It’s confession time. A conversation about juice has Milisuthando Bongela considering her black privilege and its proximity to whiteness
“You dranked my juice,” he said to me after I opened his bottle of juice and drank it.
“I know. I drank it because you were on the phone and I like that flavour,” I explained, hoping he had heard me say drank instead of dranked.
“It’s okay,” he said, “I don’t mind that you dranked it first. How did it taste?”
“Good,” I replied. I shifted the conversation, but stopped listening because I was fixated on the language error in his speech.
“It’s drank you know, not dranked,” I said quietly, anticipating an acerbic response meted out by a mind bigger than my own. My mind knows more, but isn’t necessarily wiser than his.
“Did you understand what I was saying?” he asked.
“Yes I did.”
“Then that’s all you need to consider.”
And with the logic of those seven words, I was cut to size.
It didn’t end there.
“Decolonising is practice, you know,” he declared. “We may communicate in the oppressor’s language, but I don’t respect it enough to want to be good at it.”
He said he wished I had done it when he was attempting to speak my home language, isiXhosa, which he does not speak fluently.
I guarded my words when I realised that I had just re-enacted a scene I saw too many times and hated as a child.
“You just reminded me of my white school teachers who used to beat this language into us,” he said with a smile that disarmed my defensive position.
I didn’t feel bad as much as I felt misunderstood. In my mind, I wasn’t one of those judgemental Anglophile black people, because I’m “conscious”, I’m “woke”, I understand how oppressive systems work.
His words lingered and settled in places that were longing for them ... You have to question your proximity to whiteness and what that means for you if you have chosen to fight against whiteness. You have to betray the arrogance of thinking that the world beyond that proximity needs to be corrected to those (and your) standards.
You can’t be the thing that you want to destroy. So what if you’ve read Biko? What are you doing with his teachings, besides repeating them and wearing them to dinner parties? What are your own thoughts? You want to be free. You need to think about how to free yourself before you free other people...
I drank my own juice at this point and wondered whether I corrected him because I love the language or because I couldn’t help myself from exerting an unconsciously perceived “better blackness” over him because of its proximity to whiteness both in language and attitude.
How often is a wedge driven between the black African person and his or her true essence, which is whole and perfect and should revolve around itself? But in the world, this essence is dismissed or judged according to an imported and oppressive pyramid scheme of standards.
Fix your hair. Your skin colour is an adjective. Where was your father? Don’t use the olive oil. Why are you late? The fees have fallen, so everything must go back to normal. I didn’t recognise you without your blue overalls, William. I’ll never use another black agency. It’s pronounced Khaan not Cans...

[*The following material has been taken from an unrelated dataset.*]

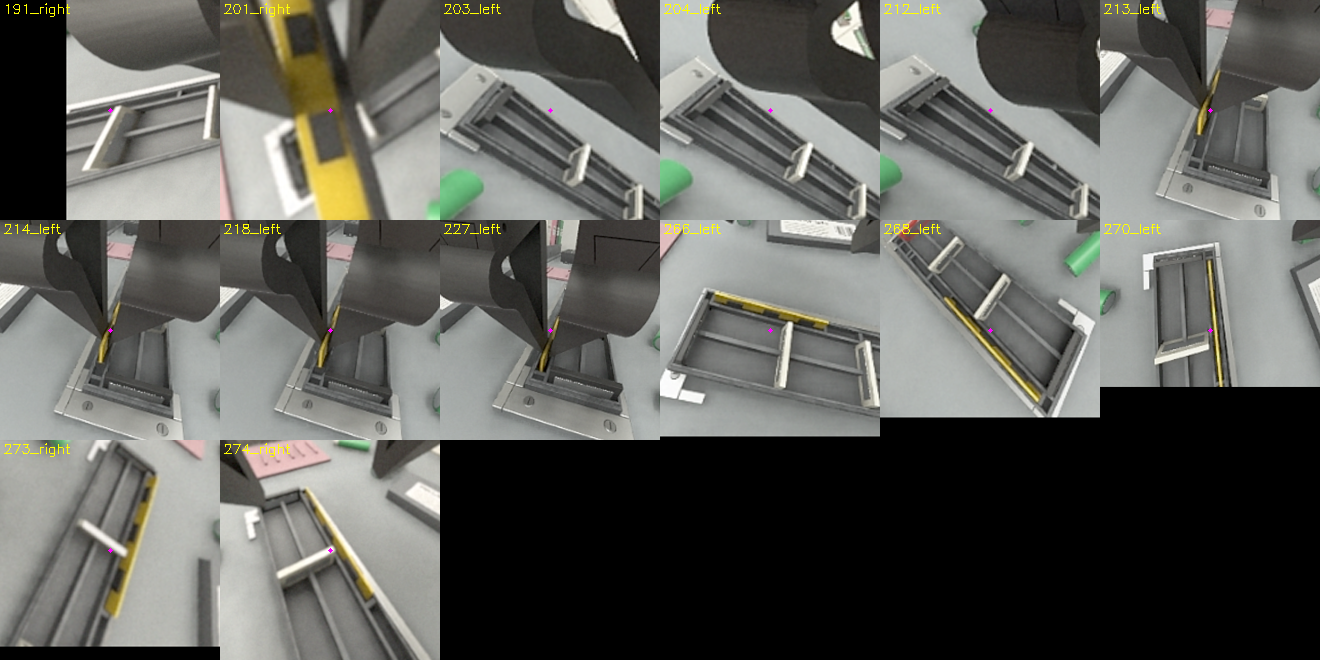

We, the privileged blacks, the colonised, the sufficiently inhabited by foreign ways of being, the comfortable ones, just like our handlers, like to make effigies of poor people every day, paying lip service to their wellbeing, but we burn them in the perennial flames of our judgement for not being like us, just like our white handlers did to us.
Despite my daily efforts to save the world from structural injustices, I still chose to judge a black man because he used an English word wrongly instead of accepting the fact that I understood what he was saying and letting that be that.
Have I become a benevolent elitist, trying to dismantle the master’s house using the master’s tools? Self-deprecating speech is unbecoming, but in this case I wonder about some of the nice things I’ve become used to, like filter coffee and using words like “patriarchy” in everyday speak.
I’m not sorry for my relationship to these things, but I can’t pretend that I have divorced my class privilege just because I am aware of it. I know my privilege is a lazy, cheating parasite, but I’ve been too concerned with the things outside of it to realise that I should also be fighting the injustices that live so comfortably in my own head.